Mom was in a blue terry-cloth robe and barefoot. Her hair was a mess. Her eyes were puffy, rheumy, and wild when she said, “You get him? Timmy’s killer?”
“Mrs. Walker?” I said.
She came up behind the girl, hugged her. “I’m his mom, Lenore. This is his sister, Kate.”
We identified ourselves, said we’d like to talk to her.
“So you didn’t get him?” she asked, bewildered.
“Not yet, ma’am.”
The dead boy’s mom swallowed thickly and looked off in despair. “No one tells me what’s going on. Months Deuce has been gone and no word from anyone in weeks, not the sheriff, not the state police, not the FBI … not even my coward of an ex-husband.” She broke down weeping.
Her daughter scowled at us and then turned around to hug her mother.

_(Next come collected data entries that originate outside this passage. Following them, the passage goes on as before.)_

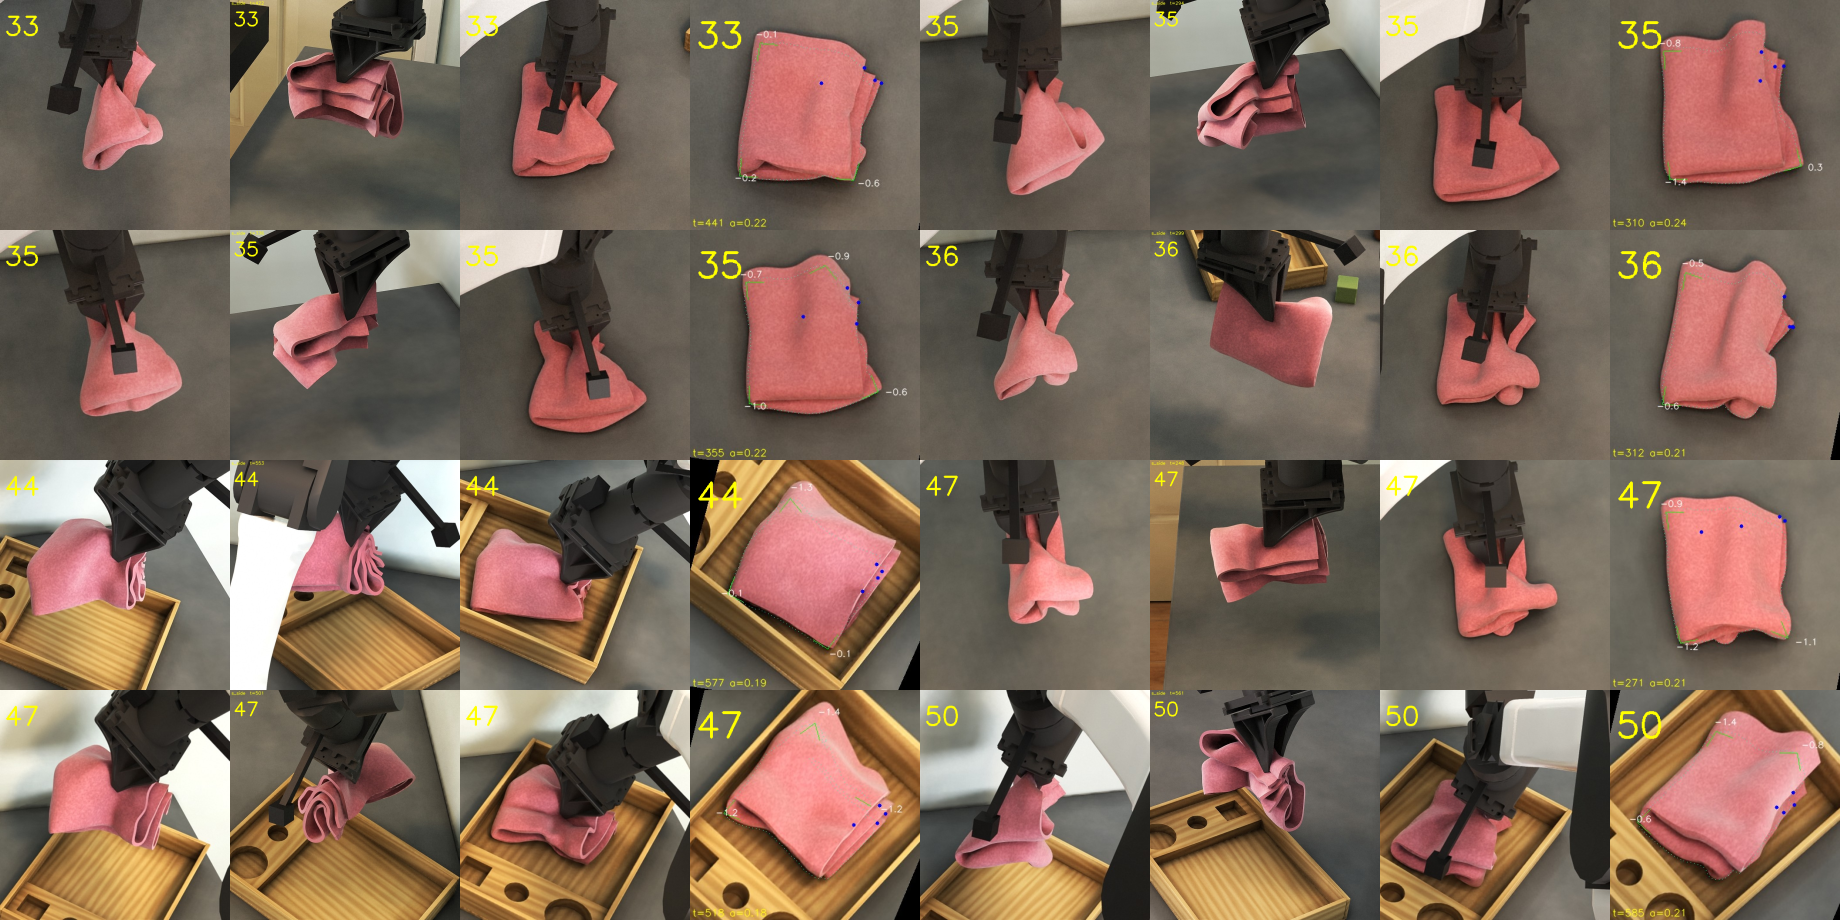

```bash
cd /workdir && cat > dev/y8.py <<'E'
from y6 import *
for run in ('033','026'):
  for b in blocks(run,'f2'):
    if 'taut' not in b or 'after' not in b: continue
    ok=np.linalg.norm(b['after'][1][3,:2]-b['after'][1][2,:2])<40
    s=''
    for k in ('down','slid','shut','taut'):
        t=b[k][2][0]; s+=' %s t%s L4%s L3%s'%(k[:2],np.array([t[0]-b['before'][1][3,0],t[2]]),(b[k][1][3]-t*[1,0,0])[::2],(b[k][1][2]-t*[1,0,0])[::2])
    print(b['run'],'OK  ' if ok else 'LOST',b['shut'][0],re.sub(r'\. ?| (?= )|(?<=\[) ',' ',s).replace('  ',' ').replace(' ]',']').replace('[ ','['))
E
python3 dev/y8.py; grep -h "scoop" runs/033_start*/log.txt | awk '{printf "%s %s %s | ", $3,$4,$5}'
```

“It’s okay, Mommy,” the little girl said. “It’s going to be okay.”
WHEN WE GOT
Lenore Walker calmed down enough to talk, she invited us in, and we learned that she had, by her own description, led a fairly charmed life until the night Timmy disappeared. She’d grown up in the suburbs of Philadelphia and met Tim Walker her junior year at Pennsylvania State.